NL Quote of the Night:

"I did what I had to do to save the bullpen. I'm used to throwing a lot."

-- New Pittsburgh reliever Jeff Karstens on his game-winning performance in a win he was scheduled to start in, before he was displaced by Wednesday's starter, who arrived in a trade last week.

Reds 4, Nationals 2
What's worse as a fan: Losing in the 12th inning after a spirited rally in the bottom of the ninth inning, or leaving before the bottom of the ninth rally because of an extended rain delay. Guess what? Now Nats fans get to choose! Or at least the 100 fans who stuck out the rain delay in the stands do. Consider it an homage to the team's final days in Montreal, when attendances were routinely in the hundreds, not thousands. If only the loss hadn't obscured another impressive start for Shairon Martis, it might be more comical and less painful.

Pirates 3, Braves 2
Finally, Pittsburgh won a tight game, and they did it behind a deposed starter, who bailed out the man who has been pegged to replace him. Jeff Karstens came on in relief of Charlie Morton -- picked up in the Nate McLouth trade -- and allowed only a single run to lift Pittsburgh to a win after a series of dishearteningly close losses. As for McLouth, he had a 1 for 4 night against his former team, not groundbreaking, but a sign that his transition into Atlanta's leadoff spot is still moving along.

Phillies 5, Mets 4
Just when the Mets had a chance to enter tomorrow within a game of the NL East lead, they drop a game in extra innings that is almost sure to push Philadelphia along and re-build confidence. Chase Utley hit the homer that lifted the Phillies to a win in the 12th inning, highlighting the importance of an incredible outfield save by Jayson Werth in the bottom of the 11th. That puts a lot more pressure on John Maine tomorrow, with the Phillies in line to take a four-game lead in the division if they win.

Cardinals 13, Marlins 4
So much for that St. Louis slump, huh? The Cardinals broke out of their Colorado-induced slumped with a bang, racking up 13 runs on 18 hits off Chris Volstad and the three relievers who followed him. St. Louis scored three in the first and never looked back, showing signs of the team that appeared to be a surprising contender through the first third of the season. Will they keep it up? Who knows. But they have to be happy that the Rockies are gone, don't they?

Rockies 4, Brewers 2
Maybe it was the lack of Troy Tulowitzki? Or Jim Tracy? Ok, a simple managerial change seems a bit far fetched for a justification of such a dramatic Colorado turnaround, but whatever it is, Colorado is winning, and they're doing so impressively. On Wednesday they did it with Tulowitzki and Brad Hawpe, both of whom connected for homers off Dave Bush, leaving Milwaukee -- and the rest of us -- wondering exactly what's gotten into the Rockies.

Astros 2, Cubs 1

Maybe the Astros just like being dramatic.
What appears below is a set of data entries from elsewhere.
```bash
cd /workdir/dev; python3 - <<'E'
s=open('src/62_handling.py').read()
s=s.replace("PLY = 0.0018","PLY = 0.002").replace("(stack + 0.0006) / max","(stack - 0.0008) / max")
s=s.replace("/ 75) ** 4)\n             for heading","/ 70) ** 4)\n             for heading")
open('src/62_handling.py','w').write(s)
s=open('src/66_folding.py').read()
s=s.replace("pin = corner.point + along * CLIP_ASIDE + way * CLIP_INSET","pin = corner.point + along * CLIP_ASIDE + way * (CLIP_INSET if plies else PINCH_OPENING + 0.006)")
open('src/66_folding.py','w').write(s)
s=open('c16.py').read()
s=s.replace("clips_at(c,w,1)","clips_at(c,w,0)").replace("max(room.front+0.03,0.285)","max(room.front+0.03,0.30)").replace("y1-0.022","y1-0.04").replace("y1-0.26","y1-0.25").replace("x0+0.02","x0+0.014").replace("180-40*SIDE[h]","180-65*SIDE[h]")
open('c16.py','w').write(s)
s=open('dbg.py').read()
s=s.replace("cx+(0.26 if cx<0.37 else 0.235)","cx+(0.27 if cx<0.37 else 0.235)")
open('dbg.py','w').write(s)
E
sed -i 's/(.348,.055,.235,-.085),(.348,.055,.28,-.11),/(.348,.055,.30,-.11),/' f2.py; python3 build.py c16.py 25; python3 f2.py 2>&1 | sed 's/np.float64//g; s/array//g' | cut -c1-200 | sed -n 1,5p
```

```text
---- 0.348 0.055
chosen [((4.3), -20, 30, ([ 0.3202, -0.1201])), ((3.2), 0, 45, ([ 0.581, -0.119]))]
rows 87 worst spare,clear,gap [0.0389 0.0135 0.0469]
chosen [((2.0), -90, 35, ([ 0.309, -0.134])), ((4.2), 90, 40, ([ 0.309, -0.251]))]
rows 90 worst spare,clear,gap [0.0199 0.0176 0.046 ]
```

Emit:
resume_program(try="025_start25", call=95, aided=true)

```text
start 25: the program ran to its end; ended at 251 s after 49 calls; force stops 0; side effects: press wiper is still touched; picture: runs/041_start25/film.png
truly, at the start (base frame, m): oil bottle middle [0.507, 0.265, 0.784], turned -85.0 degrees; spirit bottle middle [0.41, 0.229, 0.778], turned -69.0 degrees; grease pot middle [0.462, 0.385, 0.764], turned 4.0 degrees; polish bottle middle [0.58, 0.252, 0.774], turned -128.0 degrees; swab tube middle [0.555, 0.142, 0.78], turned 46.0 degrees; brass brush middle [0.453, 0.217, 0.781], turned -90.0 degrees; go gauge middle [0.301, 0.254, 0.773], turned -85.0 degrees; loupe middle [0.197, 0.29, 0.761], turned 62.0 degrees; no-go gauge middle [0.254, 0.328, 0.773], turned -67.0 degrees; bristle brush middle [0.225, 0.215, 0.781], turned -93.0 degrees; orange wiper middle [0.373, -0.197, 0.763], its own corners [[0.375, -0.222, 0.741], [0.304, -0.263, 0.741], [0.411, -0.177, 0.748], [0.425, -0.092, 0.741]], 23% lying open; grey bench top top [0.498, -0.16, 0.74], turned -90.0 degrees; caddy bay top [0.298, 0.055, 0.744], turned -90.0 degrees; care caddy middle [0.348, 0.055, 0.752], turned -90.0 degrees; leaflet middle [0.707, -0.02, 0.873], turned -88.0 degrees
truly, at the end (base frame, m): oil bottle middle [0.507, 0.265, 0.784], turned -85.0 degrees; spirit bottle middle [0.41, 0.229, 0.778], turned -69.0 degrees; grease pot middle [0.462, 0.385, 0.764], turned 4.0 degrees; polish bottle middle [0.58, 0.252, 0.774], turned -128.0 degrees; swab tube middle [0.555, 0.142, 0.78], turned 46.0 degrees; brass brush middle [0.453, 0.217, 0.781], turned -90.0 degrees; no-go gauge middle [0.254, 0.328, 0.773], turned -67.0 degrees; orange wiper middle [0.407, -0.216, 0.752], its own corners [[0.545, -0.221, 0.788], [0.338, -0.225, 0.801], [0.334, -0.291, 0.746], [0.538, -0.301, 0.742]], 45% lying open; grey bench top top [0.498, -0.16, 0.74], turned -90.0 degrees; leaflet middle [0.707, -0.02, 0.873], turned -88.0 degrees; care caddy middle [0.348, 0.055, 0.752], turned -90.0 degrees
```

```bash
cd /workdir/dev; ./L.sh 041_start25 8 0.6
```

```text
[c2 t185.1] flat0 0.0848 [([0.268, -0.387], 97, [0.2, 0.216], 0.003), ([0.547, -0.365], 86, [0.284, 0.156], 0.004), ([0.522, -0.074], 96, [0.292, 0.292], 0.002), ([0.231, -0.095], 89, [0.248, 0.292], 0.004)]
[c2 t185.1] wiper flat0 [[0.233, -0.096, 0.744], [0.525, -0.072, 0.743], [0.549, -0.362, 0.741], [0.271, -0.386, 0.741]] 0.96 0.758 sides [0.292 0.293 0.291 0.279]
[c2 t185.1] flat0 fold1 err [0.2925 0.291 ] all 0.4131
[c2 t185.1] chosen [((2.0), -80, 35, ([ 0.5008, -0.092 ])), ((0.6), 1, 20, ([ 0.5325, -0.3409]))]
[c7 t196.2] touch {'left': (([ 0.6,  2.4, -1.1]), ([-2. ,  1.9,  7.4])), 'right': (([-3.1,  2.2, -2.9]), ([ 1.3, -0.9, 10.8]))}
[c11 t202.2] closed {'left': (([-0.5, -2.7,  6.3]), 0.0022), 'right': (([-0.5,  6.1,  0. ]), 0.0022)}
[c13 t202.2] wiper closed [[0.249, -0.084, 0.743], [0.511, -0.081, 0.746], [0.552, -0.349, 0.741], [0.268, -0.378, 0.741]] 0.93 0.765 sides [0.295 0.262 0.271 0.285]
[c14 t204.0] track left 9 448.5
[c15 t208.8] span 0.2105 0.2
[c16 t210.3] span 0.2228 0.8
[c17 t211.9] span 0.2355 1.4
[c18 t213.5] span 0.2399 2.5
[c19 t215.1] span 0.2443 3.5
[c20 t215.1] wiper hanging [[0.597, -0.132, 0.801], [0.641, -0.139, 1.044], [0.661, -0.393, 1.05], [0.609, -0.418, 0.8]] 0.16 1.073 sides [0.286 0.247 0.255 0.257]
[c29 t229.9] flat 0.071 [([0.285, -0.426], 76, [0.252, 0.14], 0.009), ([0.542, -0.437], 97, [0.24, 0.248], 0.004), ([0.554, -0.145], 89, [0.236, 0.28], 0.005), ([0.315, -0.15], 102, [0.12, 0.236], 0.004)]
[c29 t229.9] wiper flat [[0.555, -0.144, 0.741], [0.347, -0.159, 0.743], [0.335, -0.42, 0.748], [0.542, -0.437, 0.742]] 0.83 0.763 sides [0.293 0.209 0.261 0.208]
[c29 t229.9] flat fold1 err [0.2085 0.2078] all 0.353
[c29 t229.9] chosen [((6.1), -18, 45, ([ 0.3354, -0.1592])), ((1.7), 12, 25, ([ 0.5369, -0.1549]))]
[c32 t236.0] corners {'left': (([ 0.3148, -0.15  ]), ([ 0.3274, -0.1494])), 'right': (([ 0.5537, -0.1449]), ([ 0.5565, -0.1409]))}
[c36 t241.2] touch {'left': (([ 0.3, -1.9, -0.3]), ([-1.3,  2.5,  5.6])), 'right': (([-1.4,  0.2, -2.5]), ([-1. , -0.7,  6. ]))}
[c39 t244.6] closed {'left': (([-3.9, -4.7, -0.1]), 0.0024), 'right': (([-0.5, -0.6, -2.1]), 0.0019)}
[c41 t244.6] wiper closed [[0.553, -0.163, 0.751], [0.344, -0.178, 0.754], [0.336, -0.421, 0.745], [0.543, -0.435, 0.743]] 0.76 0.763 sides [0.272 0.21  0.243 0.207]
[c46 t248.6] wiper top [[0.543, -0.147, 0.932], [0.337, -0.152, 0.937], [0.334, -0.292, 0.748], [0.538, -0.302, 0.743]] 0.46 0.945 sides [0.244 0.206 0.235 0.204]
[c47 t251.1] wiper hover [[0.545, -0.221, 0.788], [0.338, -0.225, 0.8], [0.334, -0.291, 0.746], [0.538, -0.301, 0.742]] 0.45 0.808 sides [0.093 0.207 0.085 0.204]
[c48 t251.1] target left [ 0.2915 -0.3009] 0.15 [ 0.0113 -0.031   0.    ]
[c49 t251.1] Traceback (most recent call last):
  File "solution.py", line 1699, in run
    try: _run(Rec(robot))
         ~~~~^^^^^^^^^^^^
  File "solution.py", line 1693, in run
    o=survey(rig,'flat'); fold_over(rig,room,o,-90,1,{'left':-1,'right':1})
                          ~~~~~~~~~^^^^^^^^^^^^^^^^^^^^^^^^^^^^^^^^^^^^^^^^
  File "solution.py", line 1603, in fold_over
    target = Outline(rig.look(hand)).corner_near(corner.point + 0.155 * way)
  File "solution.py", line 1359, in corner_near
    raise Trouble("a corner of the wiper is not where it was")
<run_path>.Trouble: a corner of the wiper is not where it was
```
Whatever their motivation, Houston waited until the bottom of the ninth to rumble past Chicago, using a Geoff Blum hit off Angel Guzman to notch an Astros win. The fact that the hit came off Guzman is significant because his name isn't Carlos Zambrano. That, in turn, is important because Big Z was positively astounding, giving up only three hits across eight innings, all for naught because he was matched by emerging Houston starter Wandy Rodriguez and Chris Sampson, who earned the win with two innings of scoreless relief.

Giants 6, Diamondbacks 4
Even when he wins these days, Barry Zito walks an incredible tightrope. The lefty curveballer gave up four runs when handed a 5-0 lead, then tap danced around multiple Arizona base runners multiple times in the middle innings of San Francisco's win on Wednesday night. Those escapes, combined with a three-run shot from catcher Bengie Molina, was enough to get the surprising Giants another win on the road. The setback sent Arizona pitcher Doug Davis's record hurtling down to 3-7, a bit deceptive for his perfectly respectable (if not strong) 3.42 ERA. Sheesh, between he and Haren, how much internal damage has Arizona's lack of hitting been doing, huh?

Padres 3, Dodgers 1
Hey, you can't win them all, even if you are the hottest team in baseball. That L.A. finally lost another game isn't too surprising, but the fact that they lost to San Diego, which was throwing pitcher Kevin Correia on just three days rest? Yeah, that's a bit surprising. Correia allowed only a first inning run in his six impressive frames of work, overshadowing another quality start from Dodgers pitcher Clayton Kershaw, who fell to 3-5 with the loss. And after a brief bridging period, Heath Bell earned his 18th save of the season (he has only one blown save) with a straight forward ninth inning. If you had Bell as one of your All-Star Game closers before the season, I sincerely hope you put money on that in Las Vegas somewhere, because you might be a genius.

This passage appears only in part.